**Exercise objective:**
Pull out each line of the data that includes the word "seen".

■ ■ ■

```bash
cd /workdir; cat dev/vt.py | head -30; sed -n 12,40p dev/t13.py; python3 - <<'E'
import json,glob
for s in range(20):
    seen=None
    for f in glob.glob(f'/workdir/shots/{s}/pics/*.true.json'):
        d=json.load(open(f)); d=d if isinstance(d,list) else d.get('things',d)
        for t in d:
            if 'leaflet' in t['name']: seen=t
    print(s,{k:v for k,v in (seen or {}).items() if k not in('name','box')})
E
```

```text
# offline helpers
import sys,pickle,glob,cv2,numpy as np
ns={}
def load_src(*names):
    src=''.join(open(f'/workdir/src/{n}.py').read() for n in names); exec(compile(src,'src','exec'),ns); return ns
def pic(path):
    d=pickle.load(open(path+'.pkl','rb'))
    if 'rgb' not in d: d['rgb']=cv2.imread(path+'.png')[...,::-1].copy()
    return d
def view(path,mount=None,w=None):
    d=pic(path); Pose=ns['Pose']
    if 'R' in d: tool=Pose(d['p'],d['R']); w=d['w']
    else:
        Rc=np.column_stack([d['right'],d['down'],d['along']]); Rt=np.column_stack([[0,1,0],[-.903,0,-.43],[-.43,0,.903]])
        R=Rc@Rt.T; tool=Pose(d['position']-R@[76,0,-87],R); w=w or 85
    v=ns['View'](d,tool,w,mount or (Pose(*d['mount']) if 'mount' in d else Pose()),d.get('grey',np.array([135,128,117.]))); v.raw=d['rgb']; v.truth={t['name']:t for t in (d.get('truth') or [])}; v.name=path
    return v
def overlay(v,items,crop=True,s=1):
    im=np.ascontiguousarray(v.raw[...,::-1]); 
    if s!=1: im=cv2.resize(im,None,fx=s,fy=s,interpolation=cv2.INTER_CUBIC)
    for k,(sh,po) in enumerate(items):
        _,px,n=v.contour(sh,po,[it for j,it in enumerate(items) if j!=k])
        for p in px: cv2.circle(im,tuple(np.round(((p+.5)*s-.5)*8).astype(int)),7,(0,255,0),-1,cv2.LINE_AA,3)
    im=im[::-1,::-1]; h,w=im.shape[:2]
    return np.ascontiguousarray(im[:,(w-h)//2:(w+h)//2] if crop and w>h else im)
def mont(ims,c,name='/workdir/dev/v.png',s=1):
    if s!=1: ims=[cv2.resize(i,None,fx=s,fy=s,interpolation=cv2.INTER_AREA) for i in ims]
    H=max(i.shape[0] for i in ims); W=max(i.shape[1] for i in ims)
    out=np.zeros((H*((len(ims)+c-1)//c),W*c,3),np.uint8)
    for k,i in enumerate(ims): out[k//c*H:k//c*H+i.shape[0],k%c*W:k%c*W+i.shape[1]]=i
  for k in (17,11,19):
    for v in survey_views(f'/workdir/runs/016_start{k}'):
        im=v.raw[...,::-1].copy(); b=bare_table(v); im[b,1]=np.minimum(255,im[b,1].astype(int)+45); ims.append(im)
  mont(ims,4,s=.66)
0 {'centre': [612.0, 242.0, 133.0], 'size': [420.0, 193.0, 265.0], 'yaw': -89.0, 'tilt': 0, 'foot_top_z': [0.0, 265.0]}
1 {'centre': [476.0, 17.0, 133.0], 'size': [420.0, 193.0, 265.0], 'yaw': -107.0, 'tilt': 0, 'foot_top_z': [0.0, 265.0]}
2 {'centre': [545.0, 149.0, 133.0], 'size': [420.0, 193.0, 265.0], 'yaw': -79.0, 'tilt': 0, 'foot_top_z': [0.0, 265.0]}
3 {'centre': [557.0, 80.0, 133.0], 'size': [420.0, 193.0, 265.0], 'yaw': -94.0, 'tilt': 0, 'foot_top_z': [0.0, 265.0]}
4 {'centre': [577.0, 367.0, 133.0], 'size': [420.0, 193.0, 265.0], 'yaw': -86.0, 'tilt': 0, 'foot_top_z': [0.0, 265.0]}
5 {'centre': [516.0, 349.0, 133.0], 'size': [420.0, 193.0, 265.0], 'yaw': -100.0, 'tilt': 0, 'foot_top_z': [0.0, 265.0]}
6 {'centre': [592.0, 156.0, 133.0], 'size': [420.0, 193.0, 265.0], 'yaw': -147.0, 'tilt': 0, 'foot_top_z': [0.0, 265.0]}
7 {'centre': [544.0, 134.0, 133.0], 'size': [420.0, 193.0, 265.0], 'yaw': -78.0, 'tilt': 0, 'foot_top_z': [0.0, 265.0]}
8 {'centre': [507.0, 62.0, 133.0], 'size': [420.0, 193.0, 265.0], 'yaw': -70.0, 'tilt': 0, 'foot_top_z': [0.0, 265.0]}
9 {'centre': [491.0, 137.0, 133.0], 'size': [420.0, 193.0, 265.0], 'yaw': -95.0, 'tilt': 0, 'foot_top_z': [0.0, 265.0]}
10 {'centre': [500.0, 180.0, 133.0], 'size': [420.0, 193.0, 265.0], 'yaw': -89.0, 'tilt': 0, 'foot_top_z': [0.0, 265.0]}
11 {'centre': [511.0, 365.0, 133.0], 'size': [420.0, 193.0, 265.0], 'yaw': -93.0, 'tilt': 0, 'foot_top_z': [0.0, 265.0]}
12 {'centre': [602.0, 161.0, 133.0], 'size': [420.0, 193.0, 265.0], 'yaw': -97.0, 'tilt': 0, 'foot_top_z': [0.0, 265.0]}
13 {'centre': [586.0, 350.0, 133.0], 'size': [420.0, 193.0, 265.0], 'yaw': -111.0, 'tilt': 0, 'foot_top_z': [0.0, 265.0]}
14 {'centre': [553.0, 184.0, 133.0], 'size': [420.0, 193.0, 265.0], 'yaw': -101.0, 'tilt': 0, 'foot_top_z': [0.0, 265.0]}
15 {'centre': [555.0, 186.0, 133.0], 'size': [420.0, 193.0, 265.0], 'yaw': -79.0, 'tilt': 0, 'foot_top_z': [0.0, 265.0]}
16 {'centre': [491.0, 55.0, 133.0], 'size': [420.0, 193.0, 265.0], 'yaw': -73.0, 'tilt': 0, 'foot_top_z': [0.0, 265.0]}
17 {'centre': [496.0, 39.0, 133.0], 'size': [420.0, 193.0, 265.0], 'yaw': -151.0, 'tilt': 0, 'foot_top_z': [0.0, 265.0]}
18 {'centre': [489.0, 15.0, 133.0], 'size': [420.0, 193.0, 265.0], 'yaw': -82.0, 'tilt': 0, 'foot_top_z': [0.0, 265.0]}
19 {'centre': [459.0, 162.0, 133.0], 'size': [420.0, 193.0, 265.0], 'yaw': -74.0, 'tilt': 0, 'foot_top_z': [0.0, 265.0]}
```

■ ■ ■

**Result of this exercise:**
    seen=None
            if 'leaflet' in t['name']: seen=t
    print(s,{k:v for k,v in (seen or {}).items() if k not in('name','box')})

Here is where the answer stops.